12A4. Basic units of a hydraulic system. A
simple, hydraulic system will necessarily include the following basic equipment, which,
in one form or another, will be found in
every hydraulic system.
A reservoir or supply tank containing oil which it supplies to the system as needed, and into which the oil from the return line flows.
A pump which supplies the necessary working pressure.
A hydraulic cylinder or actuating cylinder which translates the hydraulic power developed in the pump into mechanical energy.
A Control valve by means of which the pressure in the actuating cylinder may be maintained or released as desired.
A check valve placed in the line to allow fluid motion in only one direction.
Hydraulic lines, that is, piping to connect the units to each other.
While the functions performed by these
six units are typical of every hydraulic system, the units are not always identified by
similar names, but rather by names descriptive of the specific operation they perform.
The submarine hydraulic system is really four
distinct systems: the main hydraulic system,
the bow plane tilting system, the stern plane
tilting system, and the steering system.
The main hydraulic system performs the
bulk of the hydraulic tasks aboard a submarine. Lines from the central power source
radiate through the ship to convey fluid under
pressure for the operation of a large variety
of services. The vent valves of the main ballast, fuel oil ballast, bow buoyancy and safety
tanks, and the flood valves of the negative
and safety tanks are hydraulically opened
and shut by power from the main system.
It also operates the engine induction and
ship's supply outboard valve, the outer doors
of the torpedo tubes, the bow plane rigging
gear the windlass and forward capstan, the
raising and lowering of the echo ranging and
detecting apparatus (sound heads), and the
main engine exhaust valves on earlier classes
of submarines. In the latest installations, the
main engine exhaust valves are operated by
pneumatic-hydraulic or air-cushion units. In
an emergency, the main hydraulic system is
also used to supply power for the steering
system and for the tilting of the bow and
stern diving planes, although these systems
normally have their own independent power
On the latest classes, the periscopes and
antenna masts are also hydraulically operated
as units of the main hydraulic system. (In
earlier classes, they are electrically operated.)

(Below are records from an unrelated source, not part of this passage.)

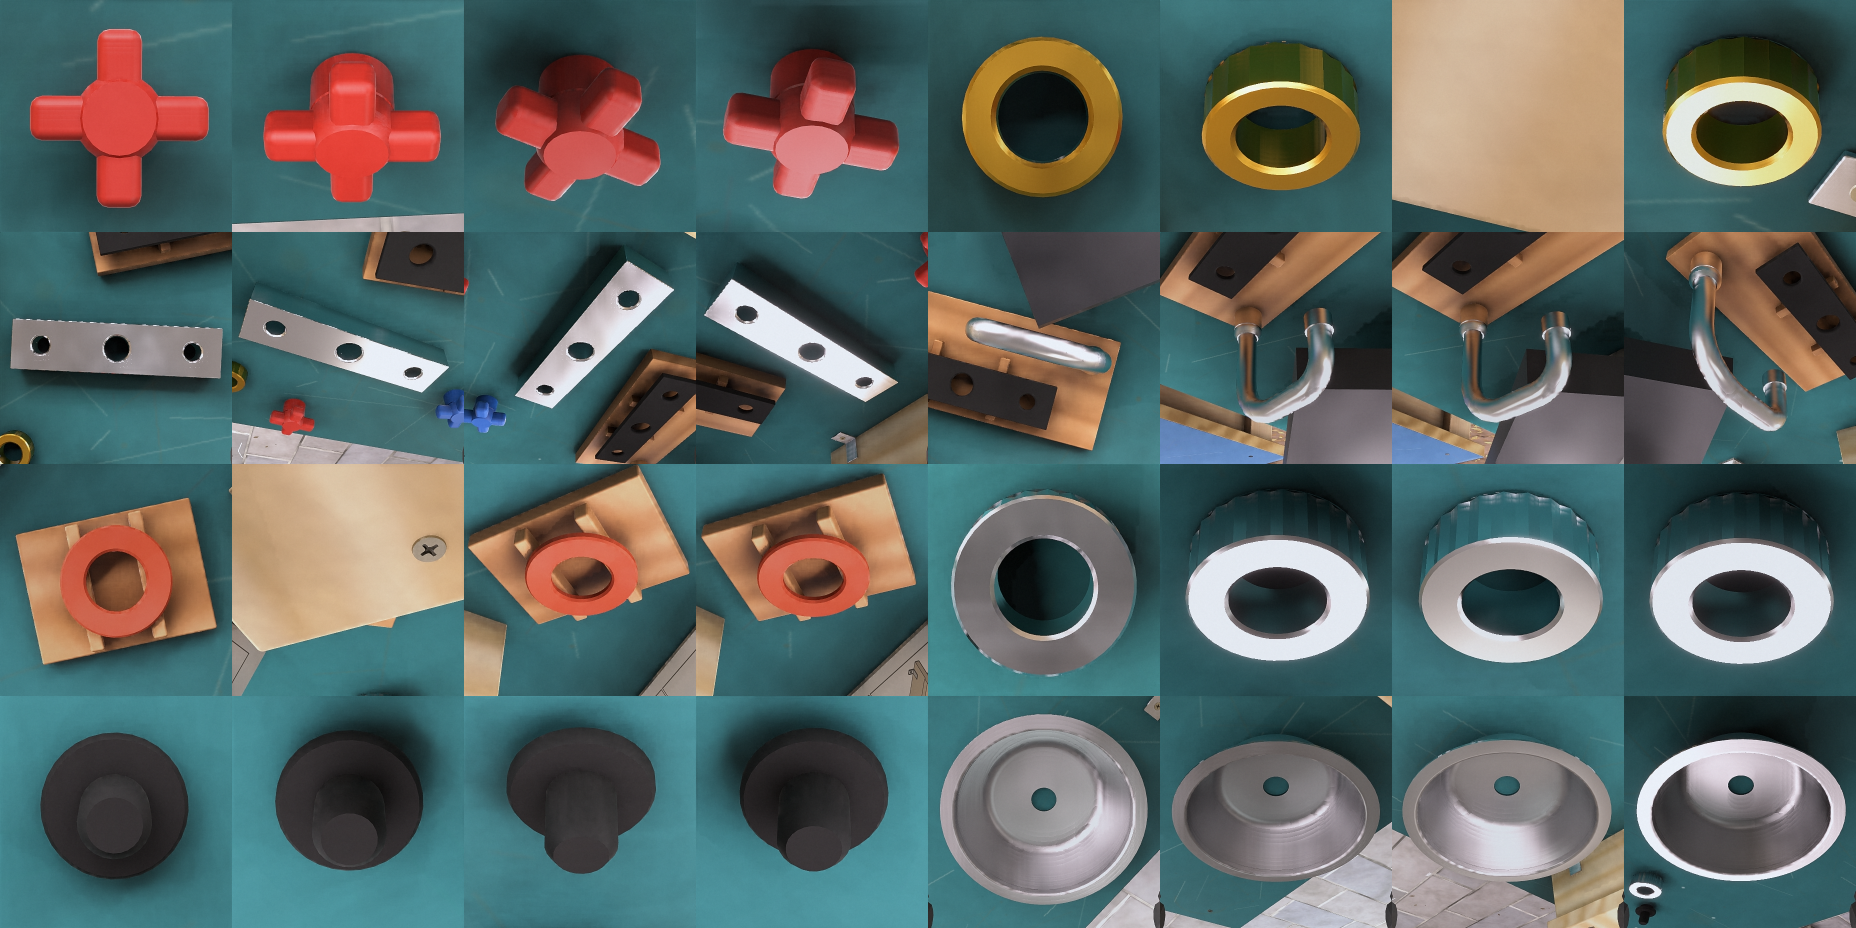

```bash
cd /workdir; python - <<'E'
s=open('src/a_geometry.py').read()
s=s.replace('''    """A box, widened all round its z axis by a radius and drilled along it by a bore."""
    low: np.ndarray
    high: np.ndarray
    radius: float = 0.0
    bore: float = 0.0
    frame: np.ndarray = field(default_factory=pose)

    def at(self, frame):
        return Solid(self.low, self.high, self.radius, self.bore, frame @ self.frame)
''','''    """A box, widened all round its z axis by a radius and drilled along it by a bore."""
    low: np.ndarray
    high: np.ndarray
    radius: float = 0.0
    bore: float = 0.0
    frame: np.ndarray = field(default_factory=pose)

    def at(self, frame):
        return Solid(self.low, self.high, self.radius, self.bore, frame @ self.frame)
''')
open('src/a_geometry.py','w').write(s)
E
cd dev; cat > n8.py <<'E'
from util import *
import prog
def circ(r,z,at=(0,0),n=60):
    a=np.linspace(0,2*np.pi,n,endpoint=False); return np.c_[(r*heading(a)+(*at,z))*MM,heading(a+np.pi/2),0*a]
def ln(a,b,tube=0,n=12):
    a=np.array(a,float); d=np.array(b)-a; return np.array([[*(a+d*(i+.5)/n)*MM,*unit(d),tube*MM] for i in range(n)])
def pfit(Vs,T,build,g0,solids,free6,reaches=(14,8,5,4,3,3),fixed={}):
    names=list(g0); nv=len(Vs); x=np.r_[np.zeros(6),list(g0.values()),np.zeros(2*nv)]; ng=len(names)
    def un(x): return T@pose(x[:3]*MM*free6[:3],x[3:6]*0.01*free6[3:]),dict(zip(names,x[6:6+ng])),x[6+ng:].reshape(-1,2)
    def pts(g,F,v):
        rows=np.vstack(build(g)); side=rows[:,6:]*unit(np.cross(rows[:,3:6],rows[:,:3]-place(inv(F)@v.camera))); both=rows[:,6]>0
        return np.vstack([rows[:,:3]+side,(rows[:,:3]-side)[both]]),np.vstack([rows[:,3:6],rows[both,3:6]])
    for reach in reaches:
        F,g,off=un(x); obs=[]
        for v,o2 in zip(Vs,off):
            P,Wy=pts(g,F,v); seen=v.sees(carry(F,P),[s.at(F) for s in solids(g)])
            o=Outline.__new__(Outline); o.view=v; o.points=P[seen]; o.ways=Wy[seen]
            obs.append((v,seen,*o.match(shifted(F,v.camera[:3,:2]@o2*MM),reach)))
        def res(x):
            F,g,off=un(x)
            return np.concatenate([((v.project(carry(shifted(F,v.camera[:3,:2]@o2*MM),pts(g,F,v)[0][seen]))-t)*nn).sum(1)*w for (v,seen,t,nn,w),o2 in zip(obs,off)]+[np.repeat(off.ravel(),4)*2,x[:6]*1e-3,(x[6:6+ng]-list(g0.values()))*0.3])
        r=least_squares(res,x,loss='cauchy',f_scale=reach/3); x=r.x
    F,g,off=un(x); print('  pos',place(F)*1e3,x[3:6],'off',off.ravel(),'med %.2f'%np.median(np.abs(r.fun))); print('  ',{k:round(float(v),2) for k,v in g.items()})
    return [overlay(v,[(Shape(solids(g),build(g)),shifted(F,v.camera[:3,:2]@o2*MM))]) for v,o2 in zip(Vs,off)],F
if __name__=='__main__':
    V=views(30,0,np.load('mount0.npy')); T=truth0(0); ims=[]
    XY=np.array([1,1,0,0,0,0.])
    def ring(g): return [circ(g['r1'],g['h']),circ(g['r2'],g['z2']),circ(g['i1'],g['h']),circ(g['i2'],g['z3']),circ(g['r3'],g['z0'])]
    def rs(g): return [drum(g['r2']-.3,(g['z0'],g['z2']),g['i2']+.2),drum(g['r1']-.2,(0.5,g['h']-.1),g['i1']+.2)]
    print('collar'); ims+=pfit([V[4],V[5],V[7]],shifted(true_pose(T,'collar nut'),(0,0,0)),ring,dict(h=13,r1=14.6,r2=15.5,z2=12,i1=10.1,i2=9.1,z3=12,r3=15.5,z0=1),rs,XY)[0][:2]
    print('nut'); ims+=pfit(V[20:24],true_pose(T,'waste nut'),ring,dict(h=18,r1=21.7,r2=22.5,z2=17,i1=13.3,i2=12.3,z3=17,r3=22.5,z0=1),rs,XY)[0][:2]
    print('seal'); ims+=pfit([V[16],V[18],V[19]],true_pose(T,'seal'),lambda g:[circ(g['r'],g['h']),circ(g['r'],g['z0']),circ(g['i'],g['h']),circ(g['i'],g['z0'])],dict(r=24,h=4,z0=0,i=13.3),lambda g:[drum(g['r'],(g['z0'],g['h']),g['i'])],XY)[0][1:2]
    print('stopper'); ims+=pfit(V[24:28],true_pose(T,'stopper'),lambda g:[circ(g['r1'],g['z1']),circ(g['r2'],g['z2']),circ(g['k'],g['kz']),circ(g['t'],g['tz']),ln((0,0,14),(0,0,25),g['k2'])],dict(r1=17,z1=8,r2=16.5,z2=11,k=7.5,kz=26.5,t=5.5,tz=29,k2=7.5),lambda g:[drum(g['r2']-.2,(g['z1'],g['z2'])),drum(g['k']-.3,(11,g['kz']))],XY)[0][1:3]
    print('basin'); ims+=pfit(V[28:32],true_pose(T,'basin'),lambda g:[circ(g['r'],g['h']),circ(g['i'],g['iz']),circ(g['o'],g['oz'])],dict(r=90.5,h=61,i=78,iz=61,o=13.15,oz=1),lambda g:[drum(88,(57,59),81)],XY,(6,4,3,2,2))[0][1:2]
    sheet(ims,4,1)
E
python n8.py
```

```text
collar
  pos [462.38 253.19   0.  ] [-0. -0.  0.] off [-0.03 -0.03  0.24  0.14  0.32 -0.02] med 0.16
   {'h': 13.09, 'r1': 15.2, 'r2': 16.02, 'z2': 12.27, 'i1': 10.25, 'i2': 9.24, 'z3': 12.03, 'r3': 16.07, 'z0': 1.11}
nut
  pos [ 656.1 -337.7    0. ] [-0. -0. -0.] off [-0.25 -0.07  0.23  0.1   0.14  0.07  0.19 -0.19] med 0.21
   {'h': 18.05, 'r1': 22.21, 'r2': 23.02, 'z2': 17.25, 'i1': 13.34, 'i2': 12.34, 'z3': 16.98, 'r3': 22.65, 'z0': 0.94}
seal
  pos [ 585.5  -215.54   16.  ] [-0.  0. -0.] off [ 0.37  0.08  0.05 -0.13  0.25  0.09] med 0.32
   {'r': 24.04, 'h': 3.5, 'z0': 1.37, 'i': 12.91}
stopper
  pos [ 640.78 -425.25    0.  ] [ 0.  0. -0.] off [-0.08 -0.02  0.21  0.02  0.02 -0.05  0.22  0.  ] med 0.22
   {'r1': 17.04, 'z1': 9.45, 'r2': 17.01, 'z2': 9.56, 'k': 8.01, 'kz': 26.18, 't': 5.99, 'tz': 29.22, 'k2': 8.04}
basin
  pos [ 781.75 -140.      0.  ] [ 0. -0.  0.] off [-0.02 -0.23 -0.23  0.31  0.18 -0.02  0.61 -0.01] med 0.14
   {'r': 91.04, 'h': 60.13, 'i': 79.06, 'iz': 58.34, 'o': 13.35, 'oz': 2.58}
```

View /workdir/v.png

To perform these numerous tasks, a
variety of valves, actuating cylinders, tanks,
and manifolds are required, as well as the
pumps for building up the required power.
The units in the main hydraulic system fall
conveniently into five groups:
Figure 12-1. IMO pump.
Power generating system.
Floods and vents.
Periscope and radio mast hoists.
Forward and after service lines.
FigureA-19 shows a schematic view of
the main hydraulic system in the submarine.
B. POWER GENERATING SYSTEM
12B1. General arrangement. The power generating system comprises a group of units,
the coordinated action of which provides the
hydraulic power necessary for the operation
of the main hydraulic system. It consists of
the following principal parts:
a. The IMO pumps, located in the pump
room, which supply hydraulic power to the
b. The main supply tank, located in the
control room, which contains the oil needed
to keep the system filled.
c. The accumulator, located in the pump
room, which accumulates the oil from the
pump and creates pressure oil which is maintained at a static head for instant use anywhere in the system.
d. The main hydraulic manifolds, located in the control room, which act as distribution and receiving points far the oil
used throughout the system.
e. The pilot valve, a two-port, fitted lap-fitted trunk, cam-operated slide valve, located in the pump room, which directs the
flow of oil that causes the automatic bypass
valve to open or shut.
f. The automatic bypass and nonreturn
valves which are located in the pump room.
The automatic bypass valve directs the flow
of pressure oil in obedience to the action of
the pilot valve. The nonreturn valve prevents
the oil from escaping through the open automatic bypass.
g. Cutout valves, serving various purposes throughout the system and nonreturn
valves which allow one-way flow.
h. The back-pressure tank, or volume
tank, located in the control room and containing compressed air at a pressure of 10 to
25 psi, provides the air pressure on top of
the oil in the main supply tank which keeps
the entire system full of oil.
i. The accumulator air flask, located in
the pump room, which serves as a volume
tank for the accumulator, allowing the air
to pass to and from it when the accumulator
is loading or unloading.
12B2. IMO pump. Hydraulic systems need,
in practice, some device to deliver, over a
period of time, and as long as required, a
definite volume of fluid at the required pressure.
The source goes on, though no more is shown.